Plaintiff-Appellee, )
) Appeal No. 3-24-0450
v. ) Circuit No. 19-CF-1043
)
IRENE S. LAWSON, ) The Honorable
) Daniel Rippy,
Defendant-Appellant. ) Judge, presiding.
____________________________________________________________________________
JUSTICE HETTEL delivered the judgment of the court, with opinion.
Justices Davenport and Anderson concurred in the judgment and opinion.
____________________________________________________________________________
OPINION
¶1 The defendant, Irene S. Lawson, was committed to Elgin Mental Health Center after being
found not guilty by reason of insanity on a charge of aggravated battery. Several years later, she
filed a petition for discharge. At the hearing on the petition, the circuit court granted the State’s
motion for a directed verdict. On appeal, Lawson argues that the circuit court’s ruling was
erroneous. We reverse and remand for further proceedings.
¶2 I. BACKGROUND
¶3 In June 2019, Lawson was charged by indictment with aggravated battery (720 ILCS 5/12-
3.05(d)(4)(i), (h) (West 2018)). The indictment alleged that Lawson struck a corrections officer in
the head.
¶4 During a 2020 evaluation of Lawson’s fitness to stand trial, the Department of Human
Services (DHS) diagnosed her as having schizoaffective disorder, bipolar type, and recommended
inpatient treatment. In November 2021, the circuit court found Lawson not guilty by reason of
insanity. Subsequently, she was committed.

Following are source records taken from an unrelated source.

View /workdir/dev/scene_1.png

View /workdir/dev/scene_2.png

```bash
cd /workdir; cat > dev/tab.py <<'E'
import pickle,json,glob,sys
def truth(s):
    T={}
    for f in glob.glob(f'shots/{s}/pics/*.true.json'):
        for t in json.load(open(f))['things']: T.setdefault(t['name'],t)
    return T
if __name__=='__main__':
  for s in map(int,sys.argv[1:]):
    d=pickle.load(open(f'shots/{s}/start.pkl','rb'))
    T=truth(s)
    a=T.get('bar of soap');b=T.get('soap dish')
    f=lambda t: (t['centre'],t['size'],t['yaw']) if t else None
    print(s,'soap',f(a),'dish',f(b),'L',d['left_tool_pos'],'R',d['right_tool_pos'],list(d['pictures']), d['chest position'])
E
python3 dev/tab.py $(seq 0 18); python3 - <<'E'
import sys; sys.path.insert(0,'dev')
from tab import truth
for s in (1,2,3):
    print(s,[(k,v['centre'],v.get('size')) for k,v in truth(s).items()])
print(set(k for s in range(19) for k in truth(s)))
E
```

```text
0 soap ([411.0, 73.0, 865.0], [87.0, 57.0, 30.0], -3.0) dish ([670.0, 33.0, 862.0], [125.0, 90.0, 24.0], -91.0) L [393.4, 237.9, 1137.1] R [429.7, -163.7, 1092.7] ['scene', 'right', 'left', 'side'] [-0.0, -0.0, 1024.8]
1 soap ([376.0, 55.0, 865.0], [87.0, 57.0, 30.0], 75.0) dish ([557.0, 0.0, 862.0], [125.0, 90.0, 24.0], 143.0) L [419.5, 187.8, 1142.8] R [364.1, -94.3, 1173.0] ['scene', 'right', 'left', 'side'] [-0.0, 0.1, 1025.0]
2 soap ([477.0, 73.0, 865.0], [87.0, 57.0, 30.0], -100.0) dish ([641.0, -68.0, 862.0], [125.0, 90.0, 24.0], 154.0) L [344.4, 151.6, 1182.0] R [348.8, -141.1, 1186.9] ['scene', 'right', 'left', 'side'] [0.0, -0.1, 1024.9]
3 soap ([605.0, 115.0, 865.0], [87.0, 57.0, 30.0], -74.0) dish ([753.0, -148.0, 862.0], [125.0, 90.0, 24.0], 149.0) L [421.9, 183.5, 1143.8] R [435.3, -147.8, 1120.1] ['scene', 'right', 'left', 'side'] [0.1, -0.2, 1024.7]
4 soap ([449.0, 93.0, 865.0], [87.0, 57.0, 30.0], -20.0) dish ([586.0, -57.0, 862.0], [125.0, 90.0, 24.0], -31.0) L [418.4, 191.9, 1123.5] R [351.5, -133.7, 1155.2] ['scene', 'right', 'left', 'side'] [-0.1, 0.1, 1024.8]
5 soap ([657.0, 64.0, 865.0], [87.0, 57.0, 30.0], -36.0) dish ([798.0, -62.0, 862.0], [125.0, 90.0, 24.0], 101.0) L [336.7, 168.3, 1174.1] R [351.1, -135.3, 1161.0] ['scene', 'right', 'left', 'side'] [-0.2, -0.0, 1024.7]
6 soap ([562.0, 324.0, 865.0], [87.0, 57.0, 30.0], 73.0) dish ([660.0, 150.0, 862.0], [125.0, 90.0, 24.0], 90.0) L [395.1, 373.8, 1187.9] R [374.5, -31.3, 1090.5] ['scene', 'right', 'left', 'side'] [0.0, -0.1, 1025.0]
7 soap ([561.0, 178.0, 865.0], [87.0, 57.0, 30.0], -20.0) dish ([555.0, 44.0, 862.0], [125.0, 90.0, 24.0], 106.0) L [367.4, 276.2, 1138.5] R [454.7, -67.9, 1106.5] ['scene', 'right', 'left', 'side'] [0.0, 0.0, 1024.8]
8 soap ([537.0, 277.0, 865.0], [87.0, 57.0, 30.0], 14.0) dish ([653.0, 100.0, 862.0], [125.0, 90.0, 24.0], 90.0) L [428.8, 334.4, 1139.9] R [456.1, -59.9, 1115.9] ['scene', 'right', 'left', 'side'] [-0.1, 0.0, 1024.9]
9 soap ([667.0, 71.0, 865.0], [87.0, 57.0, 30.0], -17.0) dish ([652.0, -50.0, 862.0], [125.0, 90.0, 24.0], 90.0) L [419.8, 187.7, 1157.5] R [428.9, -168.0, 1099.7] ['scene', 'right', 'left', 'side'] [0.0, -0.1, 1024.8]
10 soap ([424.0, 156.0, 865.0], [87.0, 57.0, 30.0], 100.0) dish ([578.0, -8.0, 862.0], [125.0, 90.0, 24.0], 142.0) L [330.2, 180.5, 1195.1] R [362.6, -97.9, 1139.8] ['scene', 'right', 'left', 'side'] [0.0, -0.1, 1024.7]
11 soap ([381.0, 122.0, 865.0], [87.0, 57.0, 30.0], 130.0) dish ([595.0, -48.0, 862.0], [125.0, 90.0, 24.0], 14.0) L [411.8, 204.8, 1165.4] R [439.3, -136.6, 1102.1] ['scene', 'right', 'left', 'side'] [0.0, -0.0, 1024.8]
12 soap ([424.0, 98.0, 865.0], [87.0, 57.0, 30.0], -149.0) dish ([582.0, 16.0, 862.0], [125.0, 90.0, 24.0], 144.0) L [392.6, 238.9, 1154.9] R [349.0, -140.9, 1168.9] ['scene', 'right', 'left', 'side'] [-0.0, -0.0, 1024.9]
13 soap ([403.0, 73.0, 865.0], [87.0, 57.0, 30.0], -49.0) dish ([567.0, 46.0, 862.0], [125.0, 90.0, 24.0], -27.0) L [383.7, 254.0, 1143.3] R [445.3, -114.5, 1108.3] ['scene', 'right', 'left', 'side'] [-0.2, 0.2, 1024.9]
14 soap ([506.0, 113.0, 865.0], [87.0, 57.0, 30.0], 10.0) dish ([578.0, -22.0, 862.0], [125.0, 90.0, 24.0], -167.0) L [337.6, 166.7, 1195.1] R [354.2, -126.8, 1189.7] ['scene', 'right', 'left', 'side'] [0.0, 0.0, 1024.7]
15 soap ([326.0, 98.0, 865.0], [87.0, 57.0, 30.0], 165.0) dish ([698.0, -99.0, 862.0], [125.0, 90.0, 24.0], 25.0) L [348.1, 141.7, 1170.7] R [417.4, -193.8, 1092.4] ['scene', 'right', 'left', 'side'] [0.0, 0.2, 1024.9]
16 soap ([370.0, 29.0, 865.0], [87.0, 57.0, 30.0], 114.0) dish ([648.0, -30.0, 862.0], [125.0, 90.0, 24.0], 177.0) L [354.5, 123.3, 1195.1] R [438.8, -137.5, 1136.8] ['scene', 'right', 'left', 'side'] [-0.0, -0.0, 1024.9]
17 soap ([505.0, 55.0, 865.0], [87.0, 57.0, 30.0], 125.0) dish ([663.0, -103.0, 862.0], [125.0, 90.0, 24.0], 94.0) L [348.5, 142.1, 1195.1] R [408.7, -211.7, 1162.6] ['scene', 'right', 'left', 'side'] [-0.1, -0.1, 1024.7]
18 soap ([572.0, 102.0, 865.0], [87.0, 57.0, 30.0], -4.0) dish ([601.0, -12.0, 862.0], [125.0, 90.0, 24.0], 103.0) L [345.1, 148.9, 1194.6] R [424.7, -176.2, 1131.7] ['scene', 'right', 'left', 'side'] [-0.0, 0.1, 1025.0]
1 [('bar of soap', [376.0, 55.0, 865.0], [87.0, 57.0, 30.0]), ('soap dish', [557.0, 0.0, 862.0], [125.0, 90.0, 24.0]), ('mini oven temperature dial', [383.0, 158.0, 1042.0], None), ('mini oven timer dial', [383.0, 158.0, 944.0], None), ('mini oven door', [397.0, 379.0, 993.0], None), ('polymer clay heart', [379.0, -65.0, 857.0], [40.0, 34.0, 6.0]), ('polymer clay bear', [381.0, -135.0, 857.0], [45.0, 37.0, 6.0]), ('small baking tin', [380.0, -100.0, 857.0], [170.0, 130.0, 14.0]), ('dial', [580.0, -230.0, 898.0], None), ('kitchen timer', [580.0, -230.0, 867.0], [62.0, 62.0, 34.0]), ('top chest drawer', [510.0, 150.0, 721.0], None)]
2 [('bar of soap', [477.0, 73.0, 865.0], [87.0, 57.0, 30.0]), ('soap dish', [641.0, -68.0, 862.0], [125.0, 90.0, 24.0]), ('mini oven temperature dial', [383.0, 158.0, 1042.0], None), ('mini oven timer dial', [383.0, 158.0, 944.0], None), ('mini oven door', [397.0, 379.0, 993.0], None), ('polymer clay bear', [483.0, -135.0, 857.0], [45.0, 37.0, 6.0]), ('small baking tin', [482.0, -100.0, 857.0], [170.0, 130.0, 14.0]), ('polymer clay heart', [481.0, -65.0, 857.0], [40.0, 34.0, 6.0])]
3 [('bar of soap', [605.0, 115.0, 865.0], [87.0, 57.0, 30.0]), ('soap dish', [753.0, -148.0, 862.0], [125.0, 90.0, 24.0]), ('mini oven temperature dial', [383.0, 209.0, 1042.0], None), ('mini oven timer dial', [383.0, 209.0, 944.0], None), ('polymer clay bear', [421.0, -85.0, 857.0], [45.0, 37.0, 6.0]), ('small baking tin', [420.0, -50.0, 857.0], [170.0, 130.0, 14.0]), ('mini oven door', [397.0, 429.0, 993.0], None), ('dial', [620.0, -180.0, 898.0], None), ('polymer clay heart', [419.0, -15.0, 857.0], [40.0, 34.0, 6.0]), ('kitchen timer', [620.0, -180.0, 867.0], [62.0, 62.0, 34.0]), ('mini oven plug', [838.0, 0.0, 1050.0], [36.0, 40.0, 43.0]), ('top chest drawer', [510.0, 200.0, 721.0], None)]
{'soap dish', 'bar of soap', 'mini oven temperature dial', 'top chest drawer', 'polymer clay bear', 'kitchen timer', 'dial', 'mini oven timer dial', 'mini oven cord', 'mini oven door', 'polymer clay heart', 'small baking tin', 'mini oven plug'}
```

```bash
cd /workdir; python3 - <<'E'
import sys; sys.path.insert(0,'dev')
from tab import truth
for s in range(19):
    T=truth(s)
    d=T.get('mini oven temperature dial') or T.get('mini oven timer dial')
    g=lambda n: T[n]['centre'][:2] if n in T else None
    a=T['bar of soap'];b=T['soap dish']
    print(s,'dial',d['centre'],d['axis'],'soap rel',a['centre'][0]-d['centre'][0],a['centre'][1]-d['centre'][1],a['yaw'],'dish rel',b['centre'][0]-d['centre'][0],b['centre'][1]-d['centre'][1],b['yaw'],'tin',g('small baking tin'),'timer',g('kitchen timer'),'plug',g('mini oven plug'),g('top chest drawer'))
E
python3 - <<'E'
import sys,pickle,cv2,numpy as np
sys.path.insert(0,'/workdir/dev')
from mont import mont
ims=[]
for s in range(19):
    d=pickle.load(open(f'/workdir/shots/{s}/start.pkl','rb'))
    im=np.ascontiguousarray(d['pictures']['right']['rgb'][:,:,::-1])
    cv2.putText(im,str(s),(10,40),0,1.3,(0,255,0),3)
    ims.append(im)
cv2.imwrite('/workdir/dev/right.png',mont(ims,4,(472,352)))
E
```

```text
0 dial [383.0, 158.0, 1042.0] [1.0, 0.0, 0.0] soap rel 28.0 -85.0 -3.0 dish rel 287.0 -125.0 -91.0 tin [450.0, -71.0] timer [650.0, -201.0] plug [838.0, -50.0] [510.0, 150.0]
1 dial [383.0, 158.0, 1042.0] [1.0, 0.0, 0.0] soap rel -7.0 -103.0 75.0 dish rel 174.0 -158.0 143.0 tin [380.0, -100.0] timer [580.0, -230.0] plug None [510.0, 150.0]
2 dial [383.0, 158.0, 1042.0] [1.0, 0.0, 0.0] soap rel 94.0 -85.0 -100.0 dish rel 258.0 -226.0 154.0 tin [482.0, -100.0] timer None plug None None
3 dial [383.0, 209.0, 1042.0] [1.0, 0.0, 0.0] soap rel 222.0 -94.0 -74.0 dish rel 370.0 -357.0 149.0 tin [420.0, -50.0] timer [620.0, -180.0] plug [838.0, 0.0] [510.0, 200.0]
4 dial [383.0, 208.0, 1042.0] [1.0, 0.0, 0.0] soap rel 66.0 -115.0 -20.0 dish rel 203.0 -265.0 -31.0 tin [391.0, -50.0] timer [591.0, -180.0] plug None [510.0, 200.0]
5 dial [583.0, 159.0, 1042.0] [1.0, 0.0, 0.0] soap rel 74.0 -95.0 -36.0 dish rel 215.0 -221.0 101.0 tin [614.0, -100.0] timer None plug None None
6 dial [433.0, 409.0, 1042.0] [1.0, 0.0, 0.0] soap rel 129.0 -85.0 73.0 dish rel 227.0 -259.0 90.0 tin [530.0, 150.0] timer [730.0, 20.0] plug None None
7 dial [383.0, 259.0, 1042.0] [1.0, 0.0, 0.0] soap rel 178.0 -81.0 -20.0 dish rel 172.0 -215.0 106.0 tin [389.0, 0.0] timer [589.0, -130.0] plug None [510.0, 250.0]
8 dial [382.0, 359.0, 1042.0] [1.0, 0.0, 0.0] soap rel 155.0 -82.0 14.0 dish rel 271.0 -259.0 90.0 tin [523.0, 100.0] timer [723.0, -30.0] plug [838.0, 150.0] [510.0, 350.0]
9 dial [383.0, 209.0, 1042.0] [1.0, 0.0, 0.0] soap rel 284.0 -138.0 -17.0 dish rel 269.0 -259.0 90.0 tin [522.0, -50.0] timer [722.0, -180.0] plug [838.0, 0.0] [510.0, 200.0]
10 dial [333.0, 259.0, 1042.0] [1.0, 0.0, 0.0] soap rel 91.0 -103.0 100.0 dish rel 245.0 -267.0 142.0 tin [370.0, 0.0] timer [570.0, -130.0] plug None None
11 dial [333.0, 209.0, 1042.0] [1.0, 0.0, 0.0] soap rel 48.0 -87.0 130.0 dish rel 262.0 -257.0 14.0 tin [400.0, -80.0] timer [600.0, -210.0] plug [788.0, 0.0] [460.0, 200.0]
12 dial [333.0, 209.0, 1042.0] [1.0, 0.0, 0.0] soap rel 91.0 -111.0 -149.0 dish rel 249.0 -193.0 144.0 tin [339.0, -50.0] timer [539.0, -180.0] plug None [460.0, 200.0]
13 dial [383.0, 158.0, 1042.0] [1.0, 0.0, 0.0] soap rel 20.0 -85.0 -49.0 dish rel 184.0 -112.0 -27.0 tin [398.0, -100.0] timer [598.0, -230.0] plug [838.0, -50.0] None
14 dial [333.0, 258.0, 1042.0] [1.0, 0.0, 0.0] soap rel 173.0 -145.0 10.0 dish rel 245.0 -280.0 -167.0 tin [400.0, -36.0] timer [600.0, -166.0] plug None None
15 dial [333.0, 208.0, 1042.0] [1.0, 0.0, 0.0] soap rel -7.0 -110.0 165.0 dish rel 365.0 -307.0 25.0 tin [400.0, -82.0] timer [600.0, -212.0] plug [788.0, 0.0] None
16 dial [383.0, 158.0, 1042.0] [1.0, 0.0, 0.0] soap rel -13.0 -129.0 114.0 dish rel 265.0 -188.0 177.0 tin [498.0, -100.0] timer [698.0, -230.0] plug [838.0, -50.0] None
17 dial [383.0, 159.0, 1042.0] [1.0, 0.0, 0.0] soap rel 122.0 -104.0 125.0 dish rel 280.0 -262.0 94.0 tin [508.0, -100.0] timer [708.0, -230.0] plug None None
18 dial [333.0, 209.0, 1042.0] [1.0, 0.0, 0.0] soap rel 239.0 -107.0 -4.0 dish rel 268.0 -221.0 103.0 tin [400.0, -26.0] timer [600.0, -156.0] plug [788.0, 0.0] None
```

¶5 In March 2024, Lawson filed a petition for discharge. Attached to the petition was a
February 2024 evaluation by her treating psychiatrist, Dr. Christopher Sullivan, who concluded
that Lawson
“ha[d] been malingering psychotic symptoms for years. It is believed that her motivations
for doing so are escaping responsibility for her violent behavior, receiving satisfaction and
a feeling of power from deceiving clinicians and the system, and receiving immediate,
reinforcing attention when she behaves like she has a mental illness.”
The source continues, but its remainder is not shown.